In this work, we study the quantum spin Hall (QSH) and quantum valley Hall (QVH) conductivities in a silicene-ferroelectric coupled system, and analyzed the effects of the ferroelectric coupling strength (which in turn affects the energy band gap), temperature, and Fermi energy on these conductivities. Our results show that the QSH and QVH conductivities in the silicene-ferroelectric system can be readily controlled by tuning the electric field arising from the ferroelectric coupling. The coupling could be utilized to ensure a large gap opening (which is proportional to 2‖Δ| − |lE _z ‖), which would make it easier in practice to align the Fermi energy within the band gap.

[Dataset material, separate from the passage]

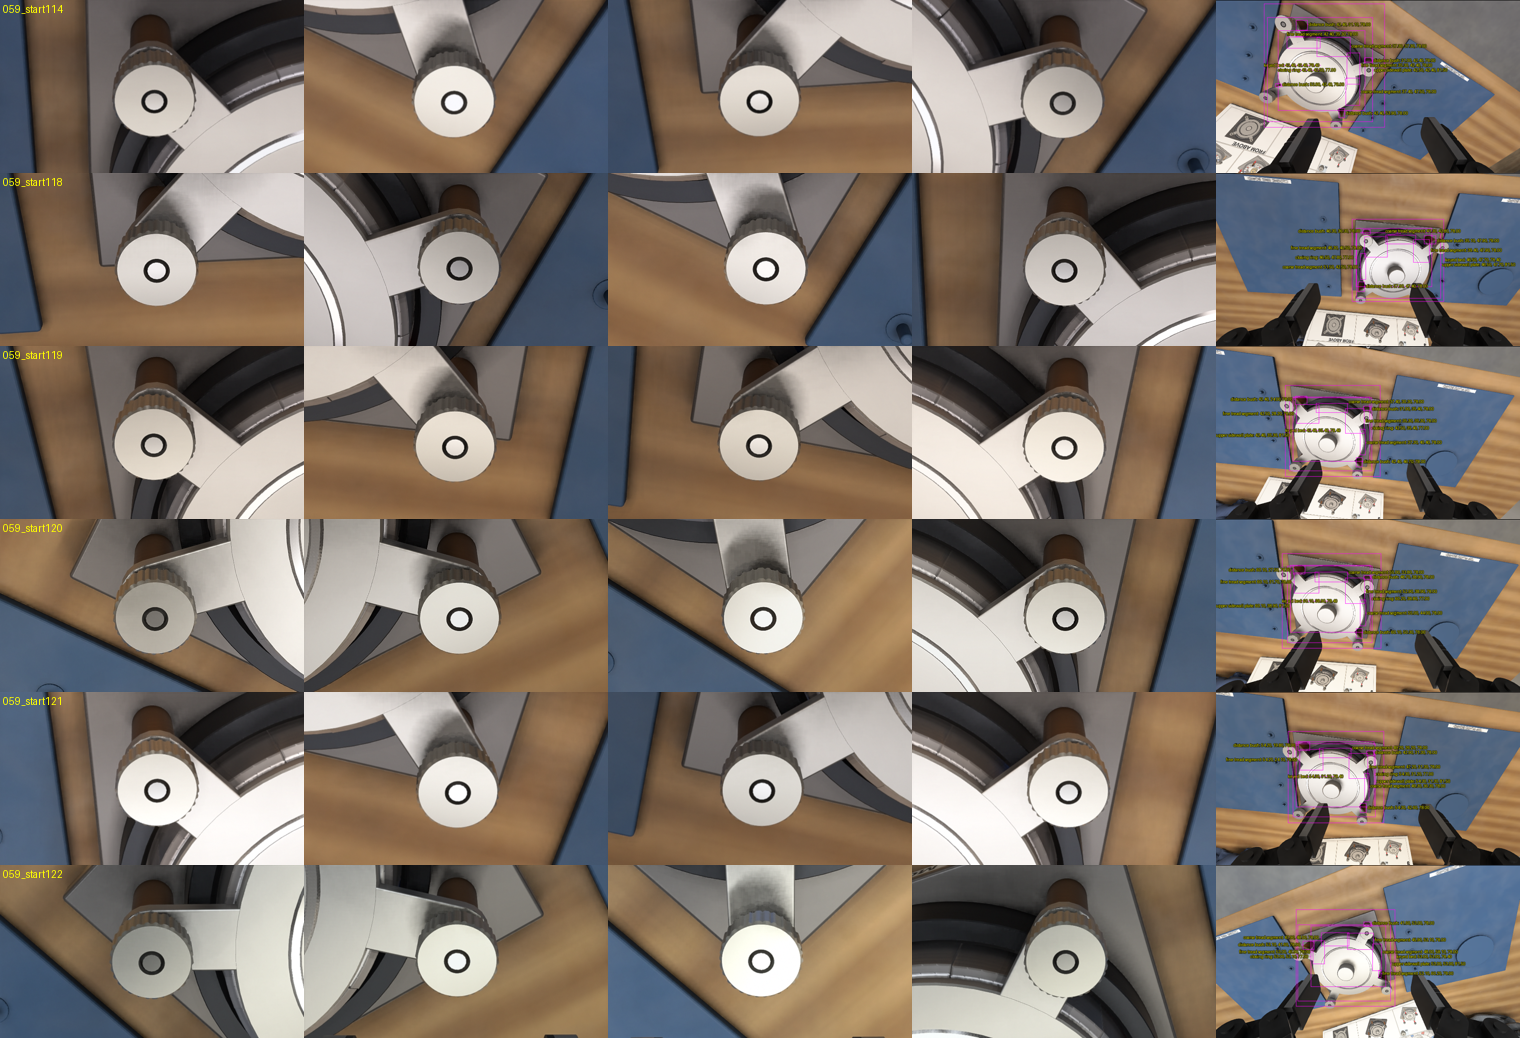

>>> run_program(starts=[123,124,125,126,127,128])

When this alignment is achieved, the quantum Hall conductivities would attain their maximum quantized values. Additionally, the ferroelectric coupling can be modulated to make the electric field strength equal to the SOC coupling Δ, at which point the QSH and QVH conductivity values exhibit sharp step-like jumps. These sharp transitions between quantized plateau values would be useful for memory applications where either Hall conductivity can serve as a read-out for the binary states of the stored data [59, 60]. Lastly, the QSH and QVH outputs are linked to a topological invariant, i.e., the Berry phase of the system, which confers protection against imperfections and perturbations and robustness against thermal broadening. Hence, utilizing the QSH and QVH effects in the silicene-ferroelectric coupled system as memory outputs would open a new avenue for topological spintronic and valleytronic devices that can be modulated by electrical means.